Этот вулканического происхождения остров — гористый и почти неприступный, — лежащий посреди Саронического залива, на полпути между Аттикой и Пелопоннесом, занимал выгодное географическое положение, которое, невзирая на скромную площадь острова (всего 83 квадратных километра), издревле обеспечивало ему важное место в средиземноморской торговле. К дорянам, вторгшимся на Эгину ок. 1100 г. до н. э. и подчинившим себе жителей более раннего фессалийского поселения (следы которого были обнаружены на склонах горы Элии), присоединились ок. 950–900 гг. до н. э. другие переселенцы — возможно, из Эпидавра (Глава III, примечание 2), который, как считалось, одно время удерживал остров под своим влиянием.
Так или иначе, Эгина, вслед за Эпидавром, вступила в Калаврийскую амфиктионию (с центром в Калаврии — на нынешнем Поросе) — один из древнейших священных союзов, в который входили крупнейшие морские полисы в Сароническом и Аргосском заливах, а также Орхомен в Беотии.
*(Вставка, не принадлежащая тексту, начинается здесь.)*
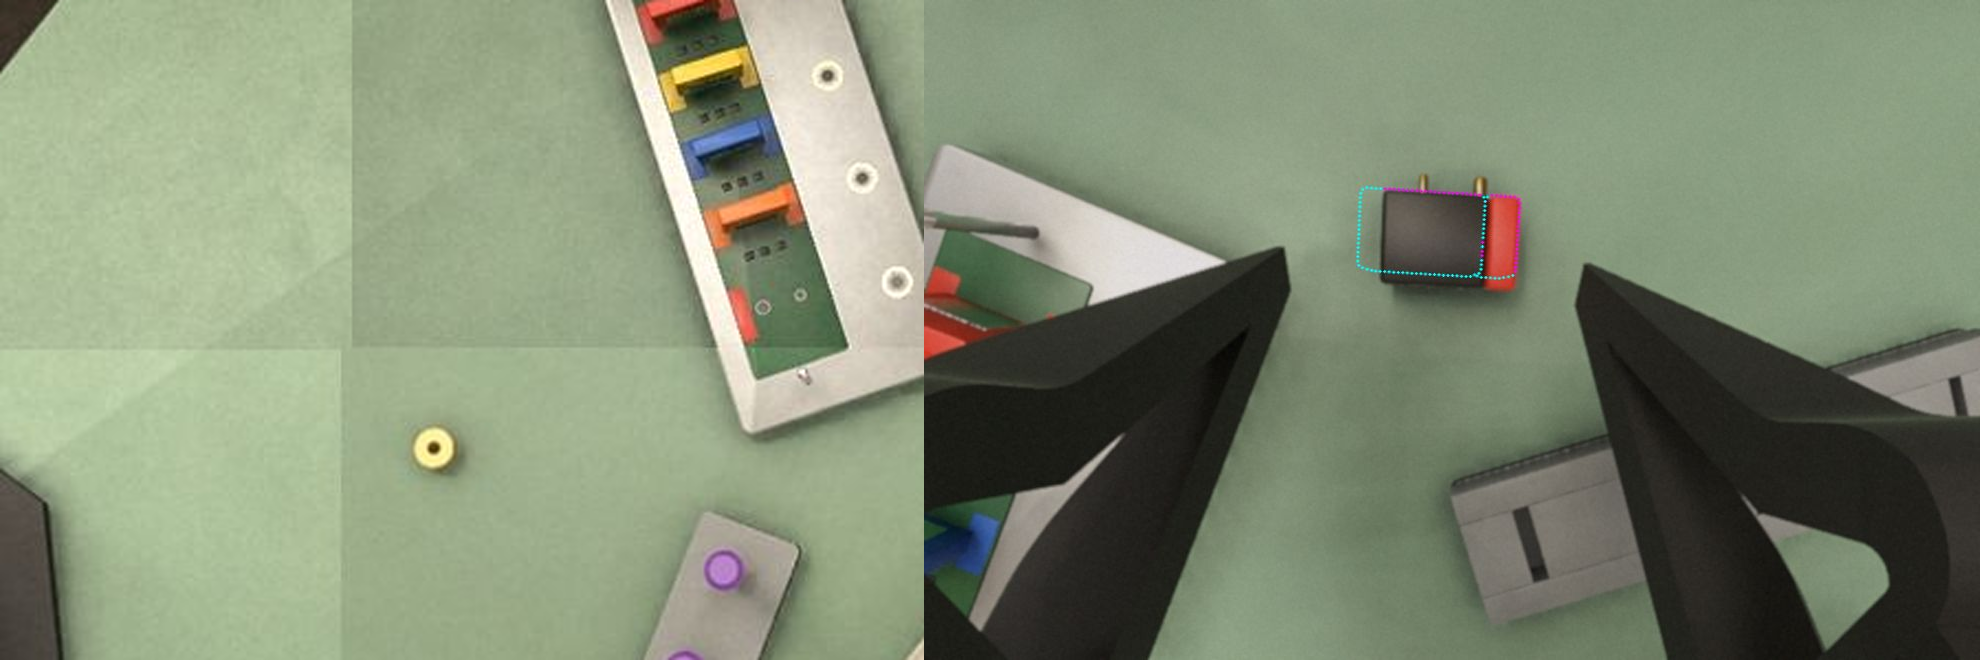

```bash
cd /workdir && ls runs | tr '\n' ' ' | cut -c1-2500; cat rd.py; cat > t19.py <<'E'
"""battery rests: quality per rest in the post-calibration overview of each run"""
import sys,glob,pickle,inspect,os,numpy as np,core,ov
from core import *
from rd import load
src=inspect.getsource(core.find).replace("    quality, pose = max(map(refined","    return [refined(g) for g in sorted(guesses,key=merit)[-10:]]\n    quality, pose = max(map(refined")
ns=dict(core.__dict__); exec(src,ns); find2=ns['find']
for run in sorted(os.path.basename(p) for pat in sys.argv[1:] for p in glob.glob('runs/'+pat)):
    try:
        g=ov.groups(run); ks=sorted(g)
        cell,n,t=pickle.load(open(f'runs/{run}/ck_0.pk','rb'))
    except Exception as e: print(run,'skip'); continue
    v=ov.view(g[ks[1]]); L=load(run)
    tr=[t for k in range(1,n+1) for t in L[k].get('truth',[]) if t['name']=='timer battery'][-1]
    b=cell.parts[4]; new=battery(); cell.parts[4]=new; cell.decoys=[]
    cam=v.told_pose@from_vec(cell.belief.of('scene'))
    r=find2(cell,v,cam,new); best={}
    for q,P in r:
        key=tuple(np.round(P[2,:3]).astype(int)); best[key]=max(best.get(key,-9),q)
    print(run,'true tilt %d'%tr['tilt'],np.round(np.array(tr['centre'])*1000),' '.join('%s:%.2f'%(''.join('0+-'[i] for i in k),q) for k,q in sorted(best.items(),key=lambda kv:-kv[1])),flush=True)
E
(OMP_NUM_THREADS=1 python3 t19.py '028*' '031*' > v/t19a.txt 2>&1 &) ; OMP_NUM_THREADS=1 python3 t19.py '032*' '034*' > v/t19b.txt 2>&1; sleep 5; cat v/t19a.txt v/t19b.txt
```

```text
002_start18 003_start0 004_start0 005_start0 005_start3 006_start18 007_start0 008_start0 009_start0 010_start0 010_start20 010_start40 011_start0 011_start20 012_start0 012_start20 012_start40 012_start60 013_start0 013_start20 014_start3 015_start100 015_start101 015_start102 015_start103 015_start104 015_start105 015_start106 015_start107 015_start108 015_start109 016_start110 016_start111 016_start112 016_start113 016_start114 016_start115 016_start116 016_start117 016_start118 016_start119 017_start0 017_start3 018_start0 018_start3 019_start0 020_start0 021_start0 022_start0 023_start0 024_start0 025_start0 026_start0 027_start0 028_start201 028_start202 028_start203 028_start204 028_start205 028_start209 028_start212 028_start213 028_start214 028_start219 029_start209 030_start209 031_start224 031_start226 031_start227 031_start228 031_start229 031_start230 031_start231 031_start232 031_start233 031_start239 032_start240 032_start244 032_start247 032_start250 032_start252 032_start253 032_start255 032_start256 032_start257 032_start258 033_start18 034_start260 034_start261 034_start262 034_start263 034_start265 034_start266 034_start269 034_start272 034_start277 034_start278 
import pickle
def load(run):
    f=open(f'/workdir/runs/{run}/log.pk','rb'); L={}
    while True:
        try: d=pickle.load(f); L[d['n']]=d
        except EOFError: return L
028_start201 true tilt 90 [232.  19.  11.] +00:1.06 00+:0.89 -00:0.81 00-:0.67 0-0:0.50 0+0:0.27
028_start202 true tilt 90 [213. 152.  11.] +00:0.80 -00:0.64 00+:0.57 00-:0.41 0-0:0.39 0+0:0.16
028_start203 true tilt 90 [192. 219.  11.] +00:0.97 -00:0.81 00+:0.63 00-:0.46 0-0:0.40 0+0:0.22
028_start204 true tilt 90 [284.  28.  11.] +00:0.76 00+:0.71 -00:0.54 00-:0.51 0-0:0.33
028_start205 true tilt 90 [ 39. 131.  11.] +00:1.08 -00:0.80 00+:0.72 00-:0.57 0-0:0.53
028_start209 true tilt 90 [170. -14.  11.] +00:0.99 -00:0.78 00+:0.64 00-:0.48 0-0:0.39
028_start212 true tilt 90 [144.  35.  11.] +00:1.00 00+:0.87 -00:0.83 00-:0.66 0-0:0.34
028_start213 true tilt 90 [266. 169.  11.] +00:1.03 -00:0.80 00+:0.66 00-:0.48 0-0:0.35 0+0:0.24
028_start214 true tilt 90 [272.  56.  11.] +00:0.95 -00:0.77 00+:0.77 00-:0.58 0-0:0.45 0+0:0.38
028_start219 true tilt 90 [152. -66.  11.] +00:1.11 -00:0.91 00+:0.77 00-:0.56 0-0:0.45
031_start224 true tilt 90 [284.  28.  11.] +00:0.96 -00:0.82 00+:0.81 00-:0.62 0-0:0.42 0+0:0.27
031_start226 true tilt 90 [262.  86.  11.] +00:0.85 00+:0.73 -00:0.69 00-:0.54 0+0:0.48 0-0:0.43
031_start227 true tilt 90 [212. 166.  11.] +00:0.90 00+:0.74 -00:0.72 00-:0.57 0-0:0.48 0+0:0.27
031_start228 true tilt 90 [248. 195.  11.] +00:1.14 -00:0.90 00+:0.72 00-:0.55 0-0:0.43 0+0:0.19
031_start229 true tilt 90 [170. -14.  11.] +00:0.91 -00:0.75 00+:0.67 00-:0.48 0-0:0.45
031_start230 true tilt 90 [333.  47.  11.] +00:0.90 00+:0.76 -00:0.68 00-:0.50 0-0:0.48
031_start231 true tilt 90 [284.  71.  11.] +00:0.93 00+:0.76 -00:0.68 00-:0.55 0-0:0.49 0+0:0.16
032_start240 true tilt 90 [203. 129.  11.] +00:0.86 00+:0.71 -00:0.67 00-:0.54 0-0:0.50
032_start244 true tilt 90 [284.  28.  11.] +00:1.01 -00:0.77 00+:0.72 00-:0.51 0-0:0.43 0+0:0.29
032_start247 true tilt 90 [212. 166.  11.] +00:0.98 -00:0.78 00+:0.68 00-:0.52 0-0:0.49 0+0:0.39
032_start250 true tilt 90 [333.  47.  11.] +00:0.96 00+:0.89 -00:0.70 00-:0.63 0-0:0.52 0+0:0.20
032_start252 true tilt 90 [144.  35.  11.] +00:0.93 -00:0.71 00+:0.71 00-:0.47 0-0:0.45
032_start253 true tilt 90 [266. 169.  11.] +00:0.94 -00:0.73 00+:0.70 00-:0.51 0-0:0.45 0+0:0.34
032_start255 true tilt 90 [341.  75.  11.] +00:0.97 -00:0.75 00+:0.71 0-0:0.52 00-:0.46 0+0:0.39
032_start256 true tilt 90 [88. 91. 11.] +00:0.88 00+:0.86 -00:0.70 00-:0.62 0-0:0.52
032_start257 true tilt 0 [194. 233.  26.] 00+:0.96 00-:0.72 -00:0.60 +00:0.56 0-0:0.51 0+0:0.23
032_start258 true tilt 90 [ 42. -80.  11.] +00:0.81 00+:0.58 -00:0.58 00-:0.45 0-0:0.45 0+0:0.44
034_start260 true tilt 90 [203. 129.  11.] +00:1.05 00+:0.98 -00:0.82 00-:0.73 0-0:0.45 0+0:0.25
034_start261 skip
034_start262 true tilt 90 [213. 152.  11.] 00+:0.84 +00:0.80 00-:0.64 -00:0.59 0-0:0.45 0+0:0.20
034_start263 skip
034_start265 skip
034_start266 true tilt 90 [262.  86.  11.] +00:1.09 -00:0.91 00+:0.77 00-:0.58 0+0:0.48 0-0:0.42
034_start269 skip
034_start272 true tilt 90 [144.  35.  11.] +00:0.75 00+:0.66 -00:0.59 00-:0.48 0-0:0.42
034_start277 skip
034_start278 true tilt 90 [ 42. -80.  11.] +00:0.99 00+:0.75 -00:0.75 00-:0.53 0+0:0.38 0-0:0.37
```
Но вполне возможно, что остров некоторое время контролировал Фидон Аргосский (Глава III, раздел 1) — хотя сведения о том, что он использовал его в качестве своего «монетного двора», оказались ошибочными. Как бы то ни было, Эгина — избегнув стадии тирании, укоренившейся в ту пору в других полисах, — установила у себя надежный олигархический режим, зиждившийся на торговле. При таком правлении Эгина не только процветала благодаря купеческой деятельности и торговому посредничеству, но и превратилась в VII веке до н. э. в перворазрядную греческую талассокра-тию — морскую державу45.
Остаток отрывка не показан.